In a statement, the Central Board of Direct Taxes (CBDT) said the rules for operationalisation of the provisions of Section 9A of the I-T Act have been inserted in the Income-tax Rules, 1961.
The norms provide for "a pre-approval mechanism under which a fund can seek approval at its option from CBDT, and once approved, benefit of Section 9A would not be denied unless approval is withdrawn under limited circumstances".
From April 1, 2016, the offshore funds will attract a special taxation regime under Section 9A, under which the fund management activity carried out through an eligible fund manager in India would not lead to the residence of the fund in India.
"This is a very important step as it will provide much certainty to offshore funds while at the same time remove any discretion and tax adventurism by tax officers," Nangia & Co Partner Rahul Jain said.
Section 9A of the I-T Act facilitated location of fund managers of offshore funds in India without Indian tax implications subject to certain conditions mentioned in the said section.
The rules also say that even if a fund is not diversified during the first 18 months or at the time of closure, it can still avail of tax break.

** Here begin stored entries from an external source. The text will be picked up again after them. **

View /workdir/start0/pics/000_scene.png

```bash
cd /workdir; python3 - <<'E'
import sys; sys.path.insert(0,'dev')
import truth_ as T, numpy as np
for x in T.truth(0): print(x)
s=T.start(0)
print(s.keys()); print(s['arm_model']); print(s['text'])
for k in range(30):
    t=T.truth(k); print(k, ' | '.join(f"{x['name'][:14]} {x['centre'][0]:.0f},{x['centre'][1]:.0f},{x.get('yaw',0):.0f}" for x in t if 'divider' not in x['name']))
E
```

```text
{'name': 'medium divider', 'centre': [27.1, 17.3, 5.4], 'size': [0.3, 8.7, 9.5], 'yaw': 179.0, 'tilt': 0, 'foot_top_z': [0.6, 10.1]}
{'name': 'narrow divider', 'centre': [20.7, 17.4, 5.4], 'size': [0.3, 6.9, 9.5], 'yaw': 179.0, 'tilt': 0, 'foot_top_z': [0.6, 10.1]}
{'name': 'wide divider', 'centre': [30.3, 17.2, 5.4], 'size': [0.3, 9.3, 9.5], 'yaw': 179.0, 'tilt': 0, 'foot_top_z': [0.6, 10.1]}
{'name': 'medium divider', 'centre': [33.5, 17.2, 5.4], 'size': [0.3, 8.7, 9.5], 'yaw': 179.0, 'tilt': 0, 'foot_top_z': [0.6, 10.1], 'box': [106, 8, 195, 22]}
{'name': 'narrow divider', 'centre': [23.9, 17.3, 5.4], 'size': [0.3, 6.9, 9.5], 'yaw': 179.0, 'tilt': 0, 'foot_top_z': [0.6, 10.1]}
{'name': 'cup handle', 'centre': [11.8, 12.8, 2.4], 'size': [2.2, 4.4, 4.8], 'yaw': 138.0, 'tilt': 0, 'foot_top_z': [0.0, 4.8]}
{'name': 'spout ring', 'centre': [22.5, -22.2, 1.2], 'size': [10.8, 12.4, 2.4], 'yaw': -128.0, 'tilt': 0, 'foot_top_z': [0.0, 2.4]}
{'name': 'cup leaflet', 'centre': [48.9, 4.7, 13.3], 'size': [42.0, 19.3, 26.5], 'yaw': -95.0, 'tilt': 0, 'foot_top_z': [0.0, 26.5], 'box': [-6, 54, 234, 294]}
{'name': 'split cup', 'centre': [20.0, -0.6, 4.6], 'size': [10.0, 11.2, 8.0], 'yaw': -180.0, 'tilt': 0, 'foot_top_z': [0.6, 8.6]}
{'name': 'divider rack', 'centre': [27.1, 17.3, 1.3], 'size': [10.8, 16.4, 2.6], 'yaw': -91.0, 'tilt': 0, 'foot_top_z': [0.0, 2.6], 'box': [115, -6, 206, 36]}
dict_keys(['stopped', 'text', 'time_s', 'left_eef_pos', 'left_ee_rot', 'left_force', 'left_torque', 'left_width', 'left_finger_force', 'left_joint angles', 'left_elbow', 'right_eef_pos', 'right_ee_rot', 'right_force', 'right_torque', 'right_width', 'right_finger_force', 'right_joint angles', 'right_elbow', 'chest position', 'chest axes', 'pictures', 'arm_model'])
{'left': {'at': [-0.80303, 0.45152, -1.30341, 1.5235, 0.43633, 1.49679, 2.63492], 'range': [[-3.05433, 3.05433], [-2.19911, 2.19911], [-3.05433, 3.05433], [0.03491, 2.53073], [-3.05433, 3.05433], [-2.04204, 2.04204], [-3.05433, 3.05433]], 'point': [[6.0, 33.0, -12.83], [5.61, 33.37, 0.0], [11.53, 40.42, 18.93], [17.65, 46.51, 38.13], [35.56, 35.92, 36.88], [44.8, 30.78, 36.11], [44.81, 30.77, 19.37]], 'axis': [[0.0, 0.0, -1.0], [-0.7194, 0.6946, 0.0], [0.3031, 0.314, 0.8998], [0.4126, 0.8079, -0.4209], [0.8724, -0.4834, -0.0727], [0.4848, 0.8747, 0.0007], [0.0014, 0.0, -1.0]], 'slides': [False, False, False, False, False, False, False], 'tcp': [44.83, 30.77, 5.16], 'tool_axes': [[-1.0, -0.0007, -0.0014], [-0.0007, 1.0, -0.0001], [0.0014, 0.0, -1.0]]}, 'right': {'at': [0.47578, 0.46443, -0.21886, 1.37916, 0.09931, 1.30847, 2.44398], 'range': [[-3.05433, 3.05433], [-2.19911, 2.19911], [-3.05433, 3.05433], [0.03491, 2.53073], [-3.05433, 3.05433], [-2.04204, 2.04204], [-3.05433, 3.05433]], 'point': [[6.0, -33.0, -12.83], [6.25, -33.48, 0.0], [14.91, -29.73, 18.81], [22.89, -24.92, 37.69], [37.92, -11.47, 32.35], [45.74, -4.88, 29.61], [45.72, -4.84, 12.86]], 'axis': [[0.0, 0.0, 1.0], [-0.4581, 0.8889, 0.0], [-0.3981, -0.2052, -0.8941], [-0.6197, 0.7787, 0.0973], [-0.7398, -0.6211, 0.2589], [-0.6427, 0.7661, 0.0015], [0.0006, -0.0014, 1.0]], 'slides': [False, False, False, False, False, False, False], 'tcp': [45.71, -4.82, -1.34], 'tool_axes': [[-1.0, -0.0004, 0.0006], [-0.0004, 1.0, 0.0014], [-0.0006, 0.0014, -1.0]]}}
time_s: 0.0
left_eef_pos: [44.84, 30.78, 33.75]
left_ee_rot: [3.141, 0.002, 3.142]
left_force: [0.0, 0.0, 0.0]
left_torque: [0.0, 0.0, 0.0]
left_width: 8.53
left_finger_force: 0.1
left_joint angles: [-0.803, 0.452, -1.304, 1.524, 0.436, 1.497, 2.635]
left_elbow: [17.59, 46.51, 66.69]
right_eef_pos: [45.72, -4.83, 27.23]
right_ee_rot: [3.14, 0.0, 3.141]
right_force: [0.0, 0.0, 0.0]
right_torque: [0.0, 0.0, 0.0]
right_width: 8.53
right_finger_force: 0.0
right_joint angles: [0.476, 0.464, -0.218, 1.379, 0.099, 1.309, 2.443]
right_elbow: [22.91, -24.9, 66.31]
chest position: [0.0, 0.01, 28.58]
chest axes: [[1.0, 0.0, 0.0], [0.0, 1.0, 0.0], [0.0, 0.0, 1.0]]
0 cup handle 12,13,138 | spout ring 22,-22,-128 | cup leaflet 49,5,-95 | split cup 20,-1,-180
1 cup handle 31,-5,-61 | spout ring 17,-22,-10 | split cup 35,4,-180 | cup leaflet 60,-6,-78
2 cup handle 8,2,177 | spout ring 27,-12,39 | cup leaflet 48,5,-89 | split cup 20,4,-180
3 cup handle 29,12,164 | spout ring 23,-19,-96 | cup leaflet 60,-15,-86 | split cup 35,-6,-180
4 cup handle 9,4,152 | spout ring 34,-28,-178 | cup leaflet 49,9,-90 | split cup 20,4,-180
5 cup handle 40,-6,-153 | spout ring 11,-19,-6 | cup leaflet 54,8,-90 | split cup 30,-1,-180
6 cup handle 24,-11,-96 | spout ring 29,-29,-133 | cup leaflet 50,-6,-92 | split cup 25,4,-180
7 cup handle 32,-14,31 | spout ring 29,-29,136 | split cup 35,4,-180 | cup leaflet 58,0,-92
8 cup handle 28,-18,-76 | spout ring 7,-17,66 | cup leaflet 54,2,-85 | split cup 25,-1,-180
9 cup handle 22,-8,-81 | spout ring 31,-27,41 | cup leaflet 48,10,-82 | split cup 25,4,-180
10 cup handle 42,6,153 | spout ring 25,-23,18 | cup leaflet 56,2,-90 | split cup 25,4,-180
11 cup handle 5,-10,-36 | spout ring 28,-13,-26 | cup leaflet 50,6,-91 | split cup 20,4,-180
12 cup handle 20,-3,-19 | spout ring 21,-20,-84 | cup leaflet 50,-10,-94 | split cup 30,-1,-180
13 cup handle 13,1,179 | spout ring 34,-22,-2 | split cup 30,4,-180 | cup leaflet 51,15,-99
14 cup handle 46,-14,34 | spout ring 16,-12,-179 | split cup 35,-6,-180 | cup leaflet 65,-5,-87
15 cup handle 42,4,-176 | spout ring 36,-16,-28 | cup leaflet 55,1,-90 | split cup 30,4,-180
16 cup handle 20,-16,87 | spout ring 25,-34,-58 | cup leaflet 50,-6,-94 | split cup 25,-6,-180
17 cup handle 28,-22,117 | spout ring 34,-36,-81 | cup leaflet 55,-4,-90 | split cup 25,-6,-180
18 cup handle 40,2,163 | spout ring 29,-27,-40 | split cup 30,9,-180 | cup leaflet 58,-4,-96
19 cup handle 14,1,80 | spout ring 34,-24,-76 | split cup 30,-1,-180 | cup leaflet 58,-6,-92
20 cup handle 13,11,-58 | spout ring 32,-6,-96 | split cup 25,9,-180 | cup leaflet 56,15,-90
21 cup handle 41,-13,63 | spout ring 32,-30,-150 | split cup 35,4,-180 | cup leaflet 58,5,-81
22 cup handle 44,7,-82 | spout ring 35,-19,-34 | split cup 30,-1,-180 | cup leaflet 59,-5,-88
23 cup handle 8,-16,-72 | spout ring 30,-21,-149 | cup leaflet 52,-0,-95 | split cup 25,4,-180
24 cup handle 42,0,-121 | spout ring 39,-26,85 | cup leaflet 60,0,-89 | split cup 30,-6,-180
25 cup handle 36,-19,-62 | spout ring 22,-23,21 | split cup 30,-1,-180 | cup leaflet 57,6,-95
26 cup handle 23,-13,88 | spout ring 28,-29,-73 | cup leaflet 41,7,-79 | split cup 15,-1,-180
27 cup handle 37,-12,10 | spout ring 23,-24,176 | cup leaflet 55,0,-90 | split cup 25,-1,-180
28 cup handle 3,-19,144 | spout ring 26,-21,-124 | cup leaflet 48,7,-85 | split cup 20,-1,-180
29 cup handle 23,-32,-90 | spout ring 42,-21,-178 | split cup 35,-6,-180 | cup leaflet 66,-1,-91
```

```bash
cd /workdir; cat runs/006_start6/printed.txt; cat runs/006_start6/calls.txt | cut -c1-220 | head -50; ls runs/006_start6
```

Further, structures where the fund is owned by an institutional investor and not by broad-based investors directly will no longer be ineligible.
Also, even if the fund manager is paid an arm's length remuneration in 2 out of previous 4 years, the fund will not be disqualified.
The fund management industry has demanded some easing of the rules of Section 9A.
Deloitte Haskins & Sells LLP Partner Rajesh H Gandhi said "CBDT has also introduced an advance ruling mechanism where a fund can approach CBDT and get certainty on whether it will be eligible for the tax exemption".
These rules have been framed keeping in mind industry demand for removing some of the difficult conditions imposed in the 2015 proposals and could now encourage some of the funds to seriously look at setting up shop in India, Gandhi added.
According to EY Financial Services Tax Partner Tejas Desai, the guidelines provide some important clarifications in relation to the qualifying conditions for the fund-like manner of determining resident Indian ownership, permitting look-through approach in determining the number of investors and the like.
Girish Vanvari, National Head of Tax, KPMG in India said the rules clarify that the fund will not be able to own more than 26 per cent in an Indian entity to avail of the exemption.
"One can argue whether the requirement of owning 26 per cent or less in a company is adequate. All in all, a step in the right direction," Vanvari said.